Relembrando histórias
Valmari sublinhou a importância de se usar esse encontro de fim de ano para celebrar o que se tem em comum, relembrar histórias, rituais, trazer à tona a experiência daquele contexto familiar, daquelas pessoas, lembrar o que já foi engraçado, o que já foi superado.
E não usar esse espaço para criar expectativa de resolução como, às vezes, se vê muitas pessoas fazerem “Ah, mas meu filho nunca vem, na hora que ele vier, ele vai ver. Isso está fora de cogitação, porque afasta as pessoas”, afirmou.
A ideia é que essas reuniões sejam práticas e constituam oportunidades de aproximação, de perdão, de reconciliação.
“É um momento de brincar, usar o espírito natalino, acalmar os ânimos. Faça aí uma experiência muito mais de autorreflexão do que de cobrança do outro. Muita gente usa, às vezes, esses espaços para essas disputas”.
Saúde mental
A psicóloga garante que a integração de gerações faz bem à saúde mental de todos. Valmari lembrou também que, nas festas de final de ano, as pessoas não devem ficar sozinhas.

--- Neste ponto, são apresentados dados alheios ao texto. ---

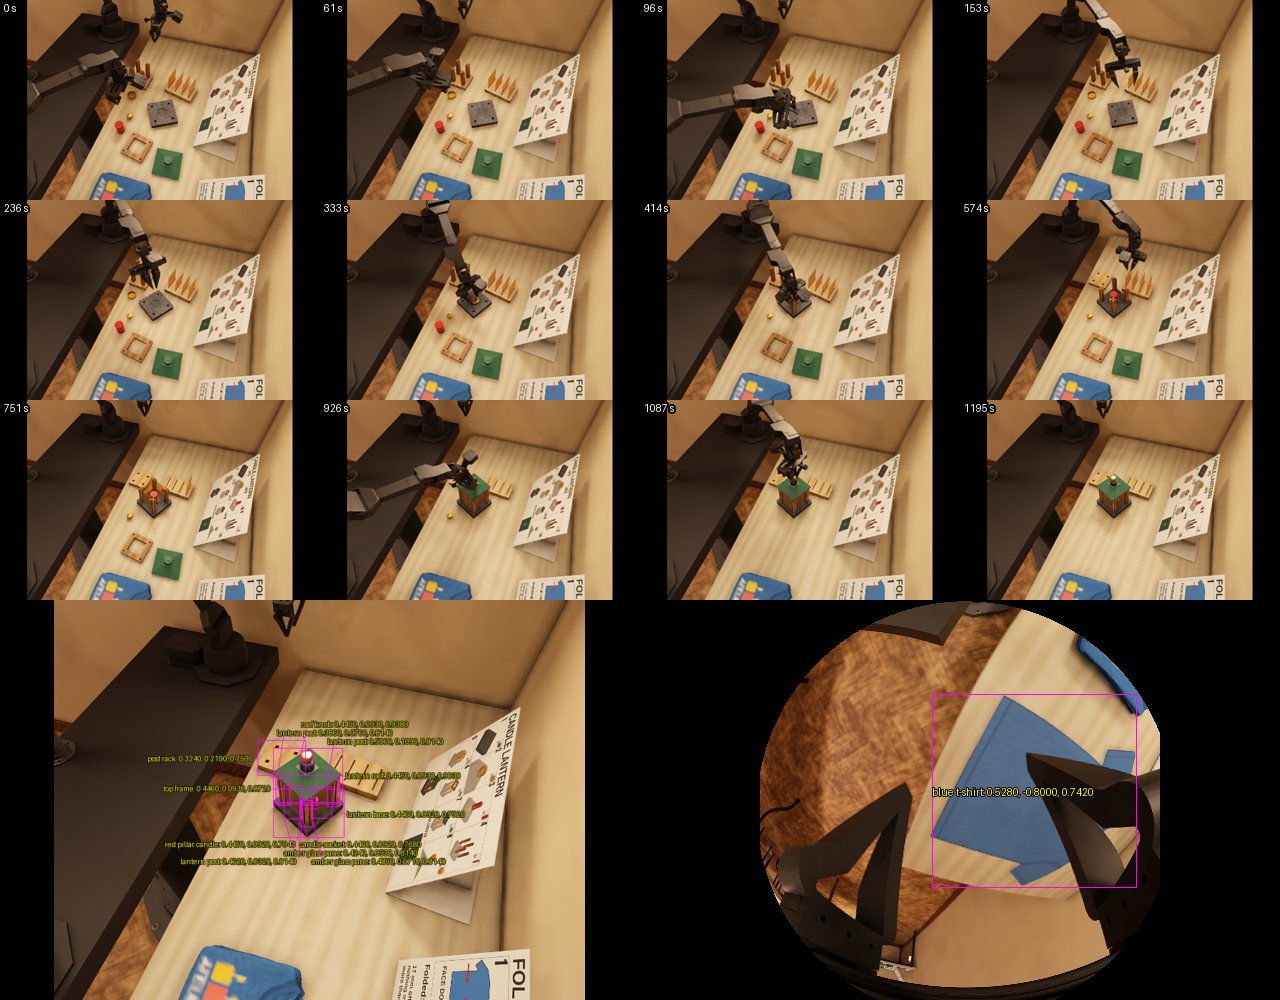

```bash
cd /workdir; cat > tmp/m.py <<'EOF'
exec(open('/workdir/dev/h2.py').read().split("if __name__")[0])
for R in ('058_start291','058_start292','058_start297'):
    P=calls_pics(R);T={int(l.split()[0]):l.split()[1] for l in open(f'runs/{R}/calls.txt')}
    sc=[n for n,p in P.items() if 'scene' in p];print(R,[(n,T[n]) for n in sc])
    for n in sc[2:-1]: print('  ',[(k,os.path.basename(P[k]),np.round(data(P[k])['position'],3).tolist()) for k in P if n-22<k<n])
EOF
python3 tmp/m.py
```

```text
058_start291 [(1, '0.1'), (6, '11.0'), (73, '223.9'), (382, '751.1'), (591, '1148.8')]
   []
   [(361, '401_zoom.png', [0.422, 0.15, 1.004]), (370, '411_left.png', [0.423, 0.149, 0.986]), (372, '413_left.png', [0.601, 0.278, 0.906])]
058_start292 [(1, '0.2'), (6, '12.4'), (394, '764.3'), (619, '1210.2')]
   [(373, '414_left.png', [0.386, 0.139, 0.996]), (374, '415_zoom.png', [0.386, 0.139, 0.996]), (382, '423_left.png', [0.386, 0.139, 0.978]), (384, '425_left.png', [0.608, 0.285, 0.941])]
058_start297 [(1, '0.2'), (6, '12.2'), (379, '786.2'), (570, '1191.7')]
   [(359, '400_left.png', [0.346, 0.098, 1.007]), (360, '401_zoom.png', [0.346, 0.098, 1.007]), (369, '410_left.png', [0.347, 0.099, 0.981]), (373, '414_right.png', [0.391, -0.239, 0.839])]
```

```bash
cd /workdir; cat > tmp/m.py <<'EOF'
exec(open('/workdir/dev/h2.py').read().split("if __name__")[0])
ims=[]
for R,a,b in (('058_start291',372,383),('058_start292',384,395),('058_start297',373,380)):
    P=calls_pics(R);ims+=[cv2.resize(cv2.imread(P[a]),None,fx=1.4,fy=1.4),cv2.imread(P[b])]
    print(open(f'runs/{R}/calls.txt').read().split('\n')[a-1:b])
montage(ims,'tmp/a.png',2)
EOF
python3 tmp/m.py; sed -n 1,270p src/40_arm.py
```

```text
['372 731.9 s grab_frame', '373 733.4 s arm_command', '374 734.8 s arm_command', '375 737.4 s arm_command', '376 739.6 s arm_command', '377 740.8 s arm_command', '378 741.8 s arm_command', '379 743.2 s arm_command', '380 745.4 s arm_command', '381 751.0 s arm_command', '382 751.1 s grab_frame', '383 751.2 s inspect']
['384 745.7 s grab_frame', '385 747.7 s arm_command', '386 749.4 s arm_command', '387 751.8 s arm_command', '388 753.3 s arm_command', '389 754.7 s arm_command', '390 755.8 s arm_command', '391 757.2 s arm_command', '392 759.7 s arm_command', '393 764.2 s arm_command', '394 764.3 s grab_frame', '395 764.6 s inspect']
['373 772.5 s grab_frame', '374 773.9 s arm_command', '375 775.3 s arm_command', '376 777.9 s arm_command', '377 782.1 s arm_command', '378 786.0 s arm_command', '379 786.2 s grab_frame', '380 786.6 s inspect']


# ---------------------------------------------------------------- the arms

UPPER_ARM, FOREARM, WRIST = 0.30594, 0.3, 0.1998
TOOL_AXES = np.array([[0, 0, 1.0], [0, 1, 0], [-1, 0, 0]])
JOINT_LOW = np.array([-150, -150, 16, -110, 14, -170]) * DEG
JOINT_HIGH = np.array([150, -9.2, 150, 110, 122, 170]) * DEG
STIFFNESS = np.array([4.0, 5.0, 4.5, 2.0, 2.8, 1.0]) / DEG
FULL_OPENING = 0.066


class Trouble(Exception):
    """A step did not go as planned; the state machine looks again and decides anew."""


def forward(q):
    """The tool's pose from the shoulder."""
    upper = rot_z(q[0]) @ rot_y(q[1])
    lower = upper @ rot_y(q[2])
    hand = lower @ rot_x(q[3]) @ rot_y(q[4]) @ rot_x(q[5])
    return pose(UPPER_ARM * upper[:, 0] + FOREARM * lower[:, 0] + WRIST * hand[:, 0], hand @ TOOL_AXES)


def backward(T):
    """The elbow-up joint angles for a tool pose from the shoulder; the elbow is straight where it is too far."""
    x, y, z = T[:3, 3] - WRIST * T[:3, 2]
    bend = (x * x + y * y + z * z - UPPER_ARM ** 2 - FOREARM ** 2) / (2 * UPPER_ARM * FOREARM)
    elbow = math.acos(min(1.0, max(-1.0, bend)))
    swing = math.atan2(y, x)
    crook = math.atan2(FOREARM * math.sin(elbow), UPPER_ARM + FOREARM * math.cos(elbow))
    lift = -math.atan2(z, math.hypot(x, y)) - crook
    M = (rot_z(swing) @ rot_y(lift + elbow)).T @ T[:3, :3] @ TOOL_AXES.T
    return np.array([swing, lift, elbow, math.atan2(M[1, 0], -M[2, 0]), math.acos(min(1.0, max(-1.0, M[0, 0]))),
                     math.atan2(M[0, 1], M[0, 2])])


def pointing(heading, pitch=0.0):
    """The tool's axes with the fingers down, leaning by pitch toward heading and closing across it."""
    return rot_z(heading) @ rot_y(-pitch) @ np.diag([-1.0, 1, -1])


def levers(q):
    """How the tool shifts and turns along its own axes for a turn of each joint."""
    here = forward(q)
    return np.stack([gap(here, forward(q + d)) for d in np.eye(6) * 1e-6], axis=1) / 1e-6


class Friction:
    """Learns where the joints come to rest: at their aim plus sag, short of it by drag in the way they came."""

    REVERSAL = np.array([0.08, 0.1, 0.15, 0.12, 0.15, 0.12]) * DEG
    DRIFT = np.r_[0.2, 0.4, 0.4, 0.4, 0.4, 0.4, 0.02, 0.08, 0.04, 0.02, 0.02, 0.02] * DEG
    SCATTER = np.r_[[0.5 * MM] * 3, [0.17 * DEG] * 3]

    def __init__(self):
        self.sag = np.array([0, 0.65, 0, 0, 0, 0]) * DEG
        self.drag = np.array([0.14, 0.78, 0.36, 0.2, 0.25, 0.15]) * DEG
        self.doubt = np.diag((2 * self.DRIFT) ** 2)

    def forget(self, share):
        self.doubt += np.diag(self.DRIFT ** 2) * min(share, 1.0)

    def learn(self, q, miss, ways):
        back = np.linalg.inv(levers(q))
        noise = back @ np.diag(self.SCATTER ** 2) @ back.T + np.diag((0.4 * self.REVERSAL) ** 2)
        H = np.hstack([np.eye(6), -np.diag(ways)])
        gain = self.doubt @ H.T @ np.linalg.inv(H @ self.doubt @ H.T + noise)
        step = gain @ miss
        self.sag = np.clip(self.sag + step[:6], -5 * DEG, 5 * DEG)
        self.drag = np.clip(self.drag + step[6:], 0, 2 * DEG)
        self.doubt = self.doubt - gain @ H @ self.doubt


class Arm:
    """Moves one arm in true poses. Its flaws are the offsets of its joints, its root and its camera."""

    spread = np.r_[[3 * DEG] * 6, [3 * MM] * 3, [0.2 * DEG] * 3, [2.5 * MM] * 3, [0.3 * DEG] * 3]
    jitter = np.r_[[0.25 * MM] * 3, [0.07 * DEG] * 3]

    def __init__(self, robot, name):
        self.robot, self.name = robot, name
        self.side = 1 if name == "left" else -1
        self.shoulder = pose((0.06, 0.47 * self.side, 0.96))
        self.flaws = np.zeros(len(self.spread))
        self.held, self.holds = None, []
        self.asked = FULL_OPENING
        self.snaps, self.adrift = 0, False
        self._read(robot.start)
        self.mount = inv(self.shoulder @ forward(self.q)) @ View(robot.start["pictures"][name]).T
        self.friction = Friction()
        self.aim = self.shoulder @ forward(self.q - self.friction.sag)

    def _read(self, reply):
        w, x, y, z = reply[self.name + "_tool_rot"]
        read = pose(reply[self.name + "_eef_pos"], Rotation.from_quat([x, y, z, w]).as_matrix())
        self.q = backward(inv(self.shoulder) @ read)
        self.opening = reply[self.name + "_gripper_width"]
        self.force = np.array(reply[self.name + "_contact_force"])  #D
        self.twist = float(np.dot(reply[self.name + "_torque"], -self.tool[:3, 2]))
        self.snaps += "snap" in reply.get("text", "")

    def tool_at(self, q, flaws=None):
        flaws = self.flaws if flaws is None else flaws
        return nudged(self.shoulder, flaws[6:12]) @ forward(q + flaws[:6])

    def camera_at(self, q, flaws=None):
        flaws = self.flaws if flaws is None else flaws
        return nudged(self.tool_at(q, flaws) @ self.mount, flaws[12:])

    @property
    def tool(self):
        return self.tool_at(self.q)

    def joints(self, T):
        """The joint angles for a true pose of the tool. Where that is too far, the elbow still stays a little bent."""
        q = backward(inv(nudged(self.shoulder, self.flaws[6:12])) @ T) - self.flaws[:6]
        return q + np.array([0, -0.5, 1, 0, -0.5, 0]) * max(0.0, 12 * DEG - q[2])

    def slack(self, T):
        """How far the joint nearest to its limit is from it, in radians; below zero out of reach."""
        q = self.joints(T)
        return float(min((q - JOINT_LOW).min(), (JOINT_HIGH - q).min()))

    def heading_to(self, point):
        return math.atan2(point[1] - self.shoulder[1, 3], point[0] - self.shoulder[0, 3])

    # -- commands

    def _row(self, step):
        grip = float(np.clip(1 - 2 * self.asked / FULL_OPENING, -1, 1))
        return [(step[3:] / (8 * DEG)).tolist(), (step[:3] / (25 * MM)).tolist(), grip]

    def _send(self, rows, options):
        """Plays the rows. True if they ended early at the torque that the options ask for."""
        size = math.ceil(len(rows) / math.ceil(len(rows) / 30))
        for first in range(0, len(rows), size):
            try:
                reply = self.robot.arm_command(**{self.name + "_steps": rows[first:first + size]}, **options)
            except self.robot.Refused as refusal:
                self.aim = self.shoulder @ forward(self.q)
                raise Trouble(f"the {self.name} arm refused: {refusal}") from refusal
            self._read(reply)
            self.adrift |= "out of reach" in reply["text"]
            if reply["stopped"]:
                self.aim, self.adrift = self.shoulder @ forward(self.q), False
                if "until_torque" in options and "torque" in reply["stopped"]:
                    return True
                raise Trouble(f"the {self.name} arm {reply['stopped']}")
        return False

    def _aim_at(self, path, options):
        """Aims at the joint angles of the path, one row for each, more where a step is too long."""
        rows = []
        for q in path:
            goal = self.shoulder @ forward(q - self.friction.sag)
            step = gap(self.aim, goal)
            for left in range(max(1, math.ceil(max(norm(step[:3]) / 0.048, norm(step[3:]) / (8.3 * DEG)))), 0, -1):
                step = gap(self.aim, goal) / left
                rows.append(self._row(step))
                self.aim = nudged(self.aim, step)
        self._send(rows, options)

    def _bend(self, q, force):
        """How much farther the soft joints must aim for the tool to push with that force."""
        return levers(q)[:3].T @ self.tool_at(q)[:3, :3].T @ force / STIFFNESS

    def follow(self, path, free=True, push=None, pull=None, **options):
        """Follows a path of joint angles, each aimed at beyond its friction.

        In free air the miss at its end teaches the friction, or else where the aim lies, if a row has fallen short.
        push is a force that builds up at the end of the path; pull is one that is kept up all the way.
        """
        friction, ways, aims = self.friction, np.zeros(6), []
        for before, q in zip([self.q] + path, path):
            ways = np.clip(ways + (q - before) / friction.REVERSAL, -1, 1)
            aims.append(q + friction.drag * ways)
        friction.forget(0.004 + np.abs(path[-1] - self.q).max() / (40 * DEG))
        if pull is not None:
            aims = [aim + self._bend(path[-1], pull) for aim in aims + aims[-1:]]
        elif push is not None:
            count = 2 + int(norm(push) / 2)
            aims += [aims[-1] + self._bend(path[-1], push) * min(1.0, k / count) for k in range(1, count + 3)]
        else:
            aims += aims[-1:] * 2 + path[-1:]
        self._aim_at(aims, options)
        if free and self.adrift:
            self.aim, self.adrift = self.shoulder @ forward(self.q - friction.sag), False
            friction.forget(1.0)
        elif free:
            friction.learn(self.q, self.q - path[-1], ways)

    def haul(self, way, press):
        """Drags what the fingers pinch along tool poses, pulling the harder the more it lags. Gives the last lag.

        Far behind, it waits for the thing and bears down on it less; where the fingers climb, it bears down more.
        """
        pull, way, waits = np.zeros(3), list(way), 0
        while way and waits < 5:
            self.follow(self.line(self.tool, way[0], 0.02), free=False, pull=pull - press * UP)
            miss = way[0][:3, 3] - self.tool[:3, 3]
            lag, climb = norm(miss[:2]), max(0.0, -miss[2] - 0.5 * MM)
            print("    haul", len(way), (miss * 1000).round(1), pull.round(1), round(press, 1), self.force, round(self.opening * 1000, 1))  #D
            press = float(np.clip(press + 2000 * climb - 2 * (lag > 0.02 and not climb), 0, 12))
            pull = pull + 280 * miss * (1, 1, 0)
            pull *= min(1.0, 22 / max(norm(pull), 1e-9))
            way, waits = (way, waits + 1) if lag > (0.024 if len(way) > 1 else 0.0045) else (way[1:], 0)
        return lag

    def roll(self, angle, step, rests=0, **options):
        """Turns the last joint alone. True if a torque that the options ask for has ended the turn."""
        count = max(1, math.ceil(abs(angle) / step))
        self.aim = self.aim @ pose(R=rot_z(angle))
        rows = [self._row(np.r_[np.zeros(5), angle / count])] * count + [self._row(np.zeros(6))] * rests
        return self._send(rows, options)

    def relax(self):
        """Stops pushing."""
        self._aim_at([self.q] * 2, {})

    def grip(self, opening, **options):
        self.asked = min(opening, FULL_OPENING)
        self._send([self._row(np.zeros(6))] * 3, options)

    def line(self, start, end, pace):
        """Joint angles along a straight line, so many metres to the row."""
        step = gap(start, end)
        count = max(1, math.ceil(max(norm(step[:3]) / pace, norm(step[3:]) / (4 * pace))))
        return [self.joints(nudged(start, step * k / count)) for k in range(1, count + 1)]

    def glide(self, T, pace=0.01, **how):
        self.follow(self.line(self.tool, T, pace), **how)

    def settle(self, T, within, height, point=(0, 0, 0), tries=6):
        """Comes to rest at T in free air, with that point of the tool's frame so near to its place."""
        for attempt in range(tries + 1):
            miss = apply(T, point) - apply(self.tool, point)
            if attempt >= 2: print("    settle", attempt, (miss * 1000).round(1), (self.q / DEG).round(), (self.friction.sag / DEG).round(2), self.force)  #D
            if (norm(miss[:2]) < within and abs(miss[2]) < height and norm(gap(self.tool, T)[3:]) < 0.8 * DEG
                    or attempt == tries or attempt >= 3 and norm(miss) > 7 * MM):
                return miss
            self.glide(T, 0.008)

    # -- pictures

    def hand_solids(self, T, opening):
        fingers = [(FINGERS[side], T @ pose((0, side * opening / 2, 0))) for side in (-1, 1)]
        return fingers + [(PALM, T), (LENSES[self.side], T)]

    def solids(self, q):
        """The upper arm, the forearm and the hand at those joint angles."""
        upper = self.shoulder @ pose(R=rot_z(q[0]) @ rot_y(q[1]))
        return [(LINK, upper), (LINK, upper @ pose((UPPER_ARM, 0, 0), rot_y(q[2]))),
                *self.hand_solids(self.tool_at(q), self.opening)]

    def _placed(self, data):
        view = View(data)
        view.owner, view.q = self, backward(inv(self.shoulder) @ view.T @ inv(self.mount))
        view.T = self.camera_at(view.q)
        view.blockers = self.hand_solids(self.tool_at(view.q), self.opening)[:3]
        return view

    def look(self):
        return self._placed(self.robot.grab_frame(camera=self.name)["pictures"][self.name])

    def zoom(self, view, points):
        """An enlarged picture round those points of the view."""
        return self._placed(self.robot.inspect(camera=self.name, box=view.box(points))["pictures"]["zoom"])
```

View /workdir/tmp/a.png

“Nem todo mundo tem família ou vínculos preservados com a família. Mas família não é só quem tem o mesmo sangue da gente. Existem grupos familiares e sociais. Quantas vezes você vê pessoas que se agregam para passar as festas juntos? É um momento de confraternização. Às vezes, você mesmo não tem família, mas tem um grupo de amigos muito ativos”.
Ela acrescentou que, no caso de pessoas mais longevas, dificilmente uma com 80 e poucos anos vai ter um grupo de amigos octogenários ou nonagenários, mas há pessoas com as quais convive, afilhados, vizinhos.
“A gente vê experiências das pessoas que comemoram no mesmo andar, que vão com o grupo da academia, da igreja, do trabalho voluntário. O importante é não estar sozinho, porque é uma época que remete muito a essa ideia da confraternização, do agregar pessoas. Então, para quem é solitário, essa é uma época muito difícil, muito triste”.
Quando perceber que tem alguém do seu círculo que está sozinho que vai passar a data sozinho, convide, propôs a psicóloga.
“Traga para o seu seio, porque, às vezes, até dilui as polaridades familiares. Se tiver alguém de fora, a família segura a onda. Funciona também para trazer uma experiência diferente, uma energia diferente”.
A ideia da solidariedade é muito boa também para o nosso psíquico, destacou. “É você poder oferecer alguma coisa boa a alguém e sem esperar receber dessa mesma pessoa, em troca”.